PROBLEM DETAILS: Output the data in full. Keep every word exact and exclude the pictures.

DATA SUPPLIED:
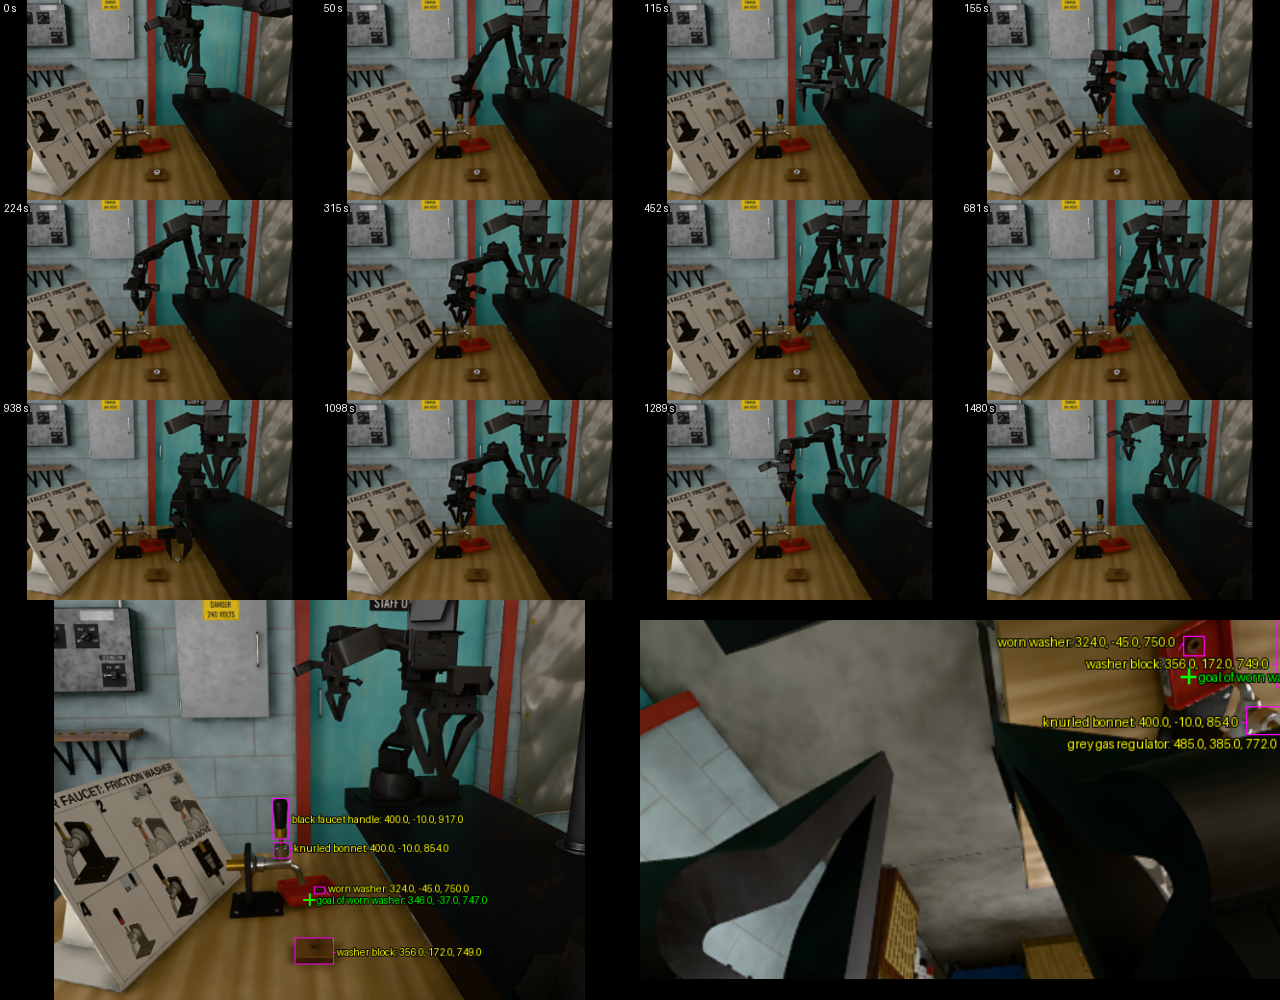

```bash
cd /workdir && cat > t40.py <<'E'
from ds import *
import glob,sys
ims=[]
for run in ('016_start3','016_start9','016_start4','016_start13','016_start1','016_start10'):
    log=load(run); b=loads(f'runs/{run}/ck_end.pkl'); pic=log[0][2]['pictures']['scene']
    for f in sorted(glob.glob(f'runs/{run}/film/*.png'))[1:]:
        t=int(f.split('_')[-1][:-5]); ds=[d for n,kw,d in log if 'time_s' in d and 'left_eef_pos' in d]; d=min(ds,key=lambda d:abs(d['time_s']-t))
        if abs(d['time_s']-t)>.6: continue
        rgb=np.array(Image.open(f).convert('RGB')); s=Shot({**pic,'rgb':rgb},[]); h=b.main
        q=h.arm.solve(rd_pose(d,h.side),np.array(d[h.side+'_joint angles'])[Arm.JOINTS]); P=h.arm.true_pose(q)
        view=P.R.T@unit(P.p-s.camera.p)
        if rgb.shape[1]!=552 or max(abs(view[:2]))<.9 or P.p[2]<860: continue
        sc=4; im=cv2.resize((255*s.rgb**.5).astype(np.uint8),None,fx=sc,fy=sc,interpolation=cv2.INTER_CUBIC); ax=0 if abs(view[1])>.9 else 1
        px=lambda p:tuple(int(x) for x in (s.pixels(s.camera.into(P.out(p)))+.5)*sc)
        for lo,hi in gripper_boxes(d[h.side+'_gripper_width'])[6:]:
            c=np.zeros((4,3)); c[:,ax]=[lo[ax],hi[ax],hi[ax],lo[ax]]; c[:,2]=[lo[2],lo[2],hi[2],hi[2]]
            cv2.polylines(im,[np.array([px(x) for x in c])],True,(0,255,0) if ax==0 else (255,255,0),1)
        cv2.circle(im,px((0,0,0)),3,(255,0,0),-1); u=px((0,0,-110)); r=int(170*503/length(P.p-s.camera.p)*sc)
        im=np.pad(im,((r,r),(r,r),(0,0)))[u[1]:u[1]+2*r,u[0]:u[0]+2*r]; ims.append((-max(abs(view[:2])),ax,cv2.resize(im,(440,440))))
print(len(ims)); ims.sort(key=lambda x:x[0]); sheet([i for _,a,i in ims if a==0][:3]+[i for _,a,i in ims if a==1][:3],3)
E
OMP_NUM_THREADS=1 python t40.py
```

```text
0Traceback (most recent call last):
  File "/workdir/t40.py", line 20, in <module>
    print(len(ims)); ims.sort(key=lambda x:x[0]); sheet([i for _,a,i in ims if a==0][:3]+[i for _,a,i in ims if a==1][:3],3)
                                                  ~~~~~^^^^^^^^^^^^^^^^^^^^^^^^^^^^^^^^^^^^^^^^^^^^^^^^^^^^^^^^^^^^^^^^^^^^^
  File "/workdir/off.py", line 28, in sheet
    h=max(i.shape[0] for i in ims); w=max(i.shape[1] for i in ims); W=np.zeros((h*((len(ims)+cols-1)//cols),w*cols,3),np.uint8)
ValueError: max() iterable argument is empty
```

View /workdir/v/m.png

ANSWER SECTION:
```bash
cd /workdir && cat > t40.py <<'E'
from ds import *
import glob,sys
ims=[]
for run in ('016_start3','016_start9','016_start4','016_start13','016_start1','016_start10'):
    log=load(run); b=loads(f'runs/{run}/ck_end.pkl'); pic=log[0][2]['pictures']['scene']
    for f in sorted(glob.glob(f'runs/{run}/film/*.png'))[1:]:
        t=int(f.split('_')[-1][:-5]); ds=[d for n,kw,d in log if 'time_s' in d and 'left_eef_pos' in d]; d=min(ds,key=lambda d:abs(d['time_s']-t))
        if abs(d['time_s']-t)>.6: continue
        rgb=np.array(Image.open(f).convert('RGB')); s=Shot({**pic,'rgb':rgb},[]); h=b.main
        q=h.arm.solve(rd_pose(d,h.side),np.array(d[h.side+'_joint angles'])[Arm.JOINTS]); P=h.arm.true_pose(q)
        view=P.R.T@unit(P.p-s.camera.p)
        if rgb.shape[1]!=552 or max(abs(view[:2]))<.9 or P.p[2]<860: continue
        sc=4; im=cv2.resize((255*s.rgb**.5).astype(np.uint8),None,fx=sc,fy=sc,interpolation=cv2.INTER_CUBIC); ax=0 if abs(view[1])>.9 else 1
        px=lambda p:tuple(int(x) for x in (s.pixels(s.camera.into(P.out(p)))+.5)*sc)
        for lo,hi in gripper_boxes(d[h.side+'_gripper_width'])[6:]:
            c=np.zeros((4,3)); c[:,ax]=[lo[ax],hi[ax],hi[ax],lo[ax]]; c[:,2]=[lo[2],lo[2],hi[2],hi[2]]
            cv2.polylines(im,[np.array([px(x) for x in c])],True,(0,255,0) if ax==0 else (255,255,0),1)
        cv2.circle(im,px((0,0,0)),3,(255,0,0),-1); u=px((0,0,-110)); r=int(170*503/length(P.p-s.camera.p)*sc)
        im=np.pad(im,((r,r),(r,r),(0,0)))[u[1]:u[1]+2*r,u[0]:u[0]+2*r]; ims.append((-max(abs(view[:2])),ax,cv2.resize(im,(440,440))))
print(len(ims)); ims.sort(key=lambda x:x[0]); sheet([i for _,a,i in ims if a==0][:3]+[i for _,a,i in ims if a==1][:3],3)
E
OMP_NUM_THREADS=1 python t40.py
```

```text
0Traceback (most recent call last):
  File "/workdir/t40.py", line 20, in <module>
    print(len(ims)); ims.sort(key=lambda x:x[0]); sheet([i for _,a,i in ims if a==0][:3]+[i for _,a,i in ims if a==1][:3],3)
                                                  ~~~~~^^^^^^^^^^^^^^^^^^^^^^^^^^^^^^^^^^^^^^^^^^^^^^^^^^^^^^^^^^^^^^^^^^^^^
  File "/workdir/off.py", line 28, in sheet
    h=max(i.shape[0] for i in ims); w=max(i.shape[1] for i in ims); W=np.zeros((h*((len(ims)+cols-1)//cols),w*cols,3),np.uint8)
ValueError: max() iterable argument is empty
```

View /workdir/v/m.png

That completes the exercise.